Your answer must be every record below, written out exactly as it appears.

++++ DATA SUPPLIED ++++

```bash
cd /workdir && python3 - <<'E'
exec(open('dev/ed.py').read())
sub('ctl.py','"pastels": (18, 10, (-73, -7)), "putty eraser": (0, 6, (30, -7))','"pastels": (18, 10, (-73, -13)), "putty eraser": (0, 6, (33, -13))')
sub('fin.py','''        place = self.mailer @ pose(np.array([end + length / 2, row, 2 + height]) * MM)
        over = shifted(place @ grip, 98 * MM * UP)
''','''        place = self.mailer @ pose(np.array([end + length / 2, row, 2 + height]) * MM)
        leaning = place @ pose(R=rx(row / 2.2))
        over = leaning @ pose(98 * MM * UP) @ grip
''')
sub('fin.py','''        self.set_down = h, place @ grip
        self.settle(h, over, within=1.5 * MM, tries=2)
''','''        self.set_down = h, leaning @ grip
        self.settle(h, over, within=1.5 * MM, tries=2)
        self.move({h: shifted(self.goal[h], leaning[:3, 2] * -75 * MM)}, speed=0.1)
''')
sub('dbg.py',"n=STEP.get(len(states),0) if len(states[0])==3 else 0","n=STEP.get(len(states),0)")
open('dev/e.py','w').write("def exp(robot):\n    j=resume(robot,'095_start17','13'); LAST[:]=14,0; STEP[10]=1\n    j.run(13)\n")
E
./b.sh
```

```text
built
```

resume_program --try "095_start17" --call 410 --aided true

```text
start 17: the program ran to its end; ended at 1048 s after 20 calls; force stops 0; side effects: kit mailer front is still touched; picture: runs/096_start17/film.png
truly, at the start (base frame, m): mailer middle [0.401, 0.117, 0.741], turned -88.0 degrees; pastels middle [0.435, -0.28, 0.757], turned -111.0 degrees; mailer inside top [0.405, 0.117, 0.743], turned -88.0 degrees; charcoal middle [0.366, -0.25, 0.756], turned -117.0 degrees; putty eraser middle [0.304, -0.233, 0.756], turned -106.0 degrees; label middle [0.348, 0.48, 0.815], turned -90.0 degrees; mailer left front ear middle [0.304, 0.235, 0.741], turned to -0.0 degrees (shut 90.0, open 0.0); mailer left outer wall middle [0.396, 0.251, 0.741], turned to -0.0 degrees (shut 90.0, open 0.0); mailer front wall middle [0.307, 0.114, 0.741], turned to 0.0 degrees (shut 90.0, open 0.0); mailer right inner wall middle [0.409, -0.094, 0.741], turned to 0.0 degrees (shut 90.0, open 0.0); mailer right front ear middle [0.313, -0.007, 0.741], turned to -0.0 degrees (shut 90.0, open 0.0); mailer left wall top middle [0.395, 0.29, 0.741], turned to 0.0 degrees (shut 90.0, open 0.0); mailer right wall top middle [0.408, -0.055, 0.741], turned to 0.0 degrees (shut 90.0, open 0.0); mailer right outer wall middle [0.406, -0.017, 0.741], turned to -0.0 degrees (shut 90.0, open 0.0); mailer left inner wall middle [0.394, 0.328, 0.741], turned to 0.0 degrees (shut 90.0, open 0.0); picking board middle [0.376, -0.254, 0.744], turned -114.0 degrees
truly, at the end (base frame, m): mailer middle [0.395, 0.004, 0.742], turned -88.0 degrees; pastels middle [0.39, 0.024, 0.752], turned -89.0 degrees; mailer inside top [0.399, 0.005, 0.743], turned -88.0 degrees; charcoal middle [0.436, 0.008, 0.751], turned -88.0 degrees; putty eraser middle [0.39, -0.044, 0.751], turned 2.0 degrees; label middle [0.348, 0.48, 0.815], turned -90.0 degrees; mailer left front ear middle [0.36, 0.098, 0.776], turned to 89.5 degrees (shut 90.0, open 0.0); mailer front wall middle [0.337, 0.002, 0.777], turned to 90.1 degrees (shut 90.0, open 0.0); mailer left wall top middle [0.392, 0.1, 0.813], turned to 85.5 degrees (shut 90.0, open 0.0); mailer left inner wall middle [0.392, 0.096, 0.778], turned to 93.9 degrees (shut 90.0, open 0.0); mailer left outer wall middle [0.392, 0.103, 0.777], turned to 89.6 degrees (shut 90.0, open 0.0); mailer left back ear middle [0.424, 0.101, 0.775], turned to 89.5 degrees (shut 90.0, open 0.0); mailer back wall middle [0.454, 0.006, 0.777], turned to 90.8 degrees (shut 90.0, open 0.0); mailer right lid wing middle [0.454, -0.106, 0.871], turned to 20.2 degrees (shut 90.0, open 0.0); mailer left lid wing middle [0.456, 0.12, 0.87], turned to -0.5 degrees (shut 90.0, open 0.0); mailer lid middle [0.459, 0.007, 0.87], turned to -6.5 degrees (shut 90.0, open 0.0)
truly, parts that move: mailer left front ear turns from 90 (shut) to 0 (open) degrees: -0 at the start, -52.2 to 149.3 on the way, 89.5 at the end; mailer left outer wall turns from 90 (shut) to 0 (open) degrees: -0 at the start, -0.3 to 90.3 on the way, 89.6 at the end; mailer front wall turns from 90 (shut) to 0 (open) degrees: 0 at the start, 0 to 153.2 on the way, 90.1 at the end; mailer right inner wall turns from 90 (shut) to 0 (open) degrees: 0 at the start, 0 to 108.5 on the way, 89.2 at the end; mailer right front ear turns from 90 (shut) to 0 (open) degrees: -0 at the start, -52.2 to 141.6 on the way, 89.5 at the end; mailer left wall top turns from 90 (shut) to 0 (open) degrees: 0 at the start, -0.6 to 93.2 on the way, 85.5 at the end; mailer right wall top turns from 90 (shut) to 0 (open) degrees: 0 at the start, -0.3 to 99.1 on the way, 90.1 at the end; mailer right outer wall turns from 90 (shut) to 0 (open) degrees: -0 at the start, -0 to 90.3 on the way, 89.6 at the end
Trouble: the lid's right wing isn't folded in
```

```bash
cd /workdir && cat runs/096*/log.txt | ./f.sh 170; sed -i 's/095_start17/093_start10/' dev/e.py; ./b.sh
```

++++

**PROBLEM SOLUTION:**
```bash
cd /workdir && python3 - <<'E'
exec(open('dev/ed.py').read())
sub('ctl.py','"pastels": (18, 10, (-73, -7)), "putty eraser": (0, 6, (30, -7))','"pastels": (18, 10, (-73, -13)), "putty eraser": (0, 6, (33, -13))')
sub('fin.py','''        place = self.mailer @ pose(np.array([end + length / 2, row, 2 + height]) * MM)
        over = shifted(place @ grip, 98 * MM * UP)
''','''        place = self.mailer @ pose(np.array([end + length / 2, row, 2 + height]) * MM)
        leaning = place @ pose(R=rx(row / 2.2))
        over = leaning @ pose(98 * MM * UP) @ grip
''')
sub('fin.py','''        self.set_down = h, place @ grip
        self.settle(h, over, within=1.5 * MM, tries=2)
''','''        self.set_down = h, leaning @ grip
        self.settle(h, over, within=1.5 * MM, tries=2)
        self.move({h: shifted(self.goal[h], leaning[:3, 2] * -75 * MM)}, speed=0.1)
''')
sub('dbg.py',"n=STEP.get(len(states),0) if len(states[0])==3 else 0","n=STEP.get(len(states),0)")
open('dev/e.py','w').write("def exp(robot):\n    j=resume(robot,'095_start17','13'); LAST[:]=14,0; STEP[10]=1\n    j.run(13)\n")
E
./b.sh
```

```text
built
```

resume_program --try "095_start17" --call 410 --aided true

```text
start 17: the program ran to its end; ended at 1048 s after 20 calls; force stops 0; side effects: kit mailer front is still touched; picture: runs/096_start17/film.png
truly, at the start (base frame, m): mailer middle [0.401, 0.117, 0.741], turned -88.0 degrees; pastels middle [0.435, -0.28, 0.757], turned -111.0 degrees; mailer inside top [0.405, 0.117, 0.743], turned -88.0 degrees; charcoal middle [0.366, -0.25, 0.756], turned -117.0 degrees; putty eraser middle [0.304, -0.233, 0.756], turned -106.0 degrees; label middle [0.348, 0.48, 0.815], turned -90.0 degrees; mailer left front ear middle [0.304, 0.235, 0.741], turned to -0.0 degrees (shut 90.0, open 0.0); mailer left outer wall middle [0.396, 0.251, 0.741], turned to -0.0 degrees (shut 90.0, open 0.0); mailer front wall middle [0.307, 0.114, 0.741], turned to 0.0 degrees (shut 90.0, open 0.0); mailer right inner wall middle [0.409, -0.094, 0.741], turned to 0.0 degrees (shut 90.0, open 0.0); mailer right front ear middle [0.313, -0.007, 0.741], turned to -0.0 degrees (shut 90.0, open 0.0); mailer left wall top middle [0.395, 0.29, 0.741], turned to 0.0 degrees (shut 90.0, open 0.0); mailer right wall top middle [0.408, -0.055, 0.741], turned to 0.0 degrees (shut 90.0, open 0.0); mailer right outer wall middle [0.406, -0.017, 0.741], turned to -0.0 degrees (shut 90.0, open 0.0); mailer left inner wall middle [0.394, 0.328, 0.741], turned to 0.0 degrees (shut 90.0, open 0.0); picking board middle [0.376, -0.254, 0.744], turned -114.0 degrees
truly, at the end (base frame, m): mailer middle [0.395, 0.004, 0.742], turned -88.0 degrees; pastels middle [0.39, 0.024, 0.752], turned -89.0 degrees; mailer inside top [0.399, 0.005, 0.743], turned -88.0 degrees; charcoal middle [0.436, 0.008, 0.751], turned -88.0 degrees; putty eraser middle [0.39, -0.044, 0.751], turned 2.0 degrees; label middle [0.348, 0.48, 0.815], turned -90.0 degrees; mailer left front ear middle [0.36, 0.098, 0.776], turned to 89.5 degrees (shut 90.0, open 0.0); mailer front wall middle [0.337, 0.002, 0.777], turned to 90.1 degrees (shut 90.0, open 0.0); mailer left wall top middle [0.392, 0.1, 0.813], turned to 85.5 degrees (shut 90.0, open 0.0); mailer left inner wall middle [0.392, 0.096, 0.778], turned to 93.9 degrees (shut 90.0, open 0.0); mailer left outer wall middle [0.392, 0.103, 0.777], turned to 89.6 degrees (shut 90.0, open 0.0); mailer left back ear middle [0.424, 0.101, 0.775], turned to 89.5 degrees (shut 90.0, open 0.0); mailer back wall middle [0.454, 0.006, 0.777], turned to 90.8 degrees (shut 90.0, open 0.0); mailer right lid wing middle [0.454, -0.106, 0.871], turned to 20.2 degrees (shut 90.0, open 0.0); mailer left lid wing middle [0.456, 0.12, 0.87], turned to -0.5 degrees (shut 90.0, open 0.0); mailer lid middle [0.459, 0.007, 0.87], turned to -6.5 degrees (shut 90.0, open 0.0)
truly, parts that move: mailer left front ear turns from 90 (shut) to 0 (open) degrees: -0 at the start, -52.2 to 149.3 on the way, 89.5 at the end; mailer left outer wall turns from 90 (shut) to 0 (open) degrees: -0 at the start, -0.3 to 90.3 on the way, 89.6 at the end; mailer front wall turns from 90 (shut) to 0 (open) degrees: 0 at the start, 0 to 153.2 on the way, 90.1 at the end; mailer right inner wall turns from 90 (shut) to 0 (open) degrees: 0 at the start, 0 to 108.5 on the way, 89.2 at the end; mailer right front ear turns from 90 (shut) to 0 (open) degrees: -0 at the start, -52.2 to 141.6 on the way, 89.5 at the end; mailer left wall top turns from 90 (shut) to 0 (open) degrees: 0 at the start, -0.6 to 93.2 on the way, 85.5 at the end; mailer right wall top turns from 90 (shut) to 0 (open) degrees: 0 at the start, -0.3 to 99.1 on the way, 90.1 at the end; mailer right outer wall turns from 90 (shut) to 0 (open) degrees: -0 at the start, -0 to 90.3 on the way, 89.6 at the end
Trouble: the lid's right wing isn't folded in
```

```bash
cd /workdir && cat runs/096*/log.txt | ./f.sh 170; sed -i 's/095_start17/093_start10/' dev/e.py; ./b.sh
```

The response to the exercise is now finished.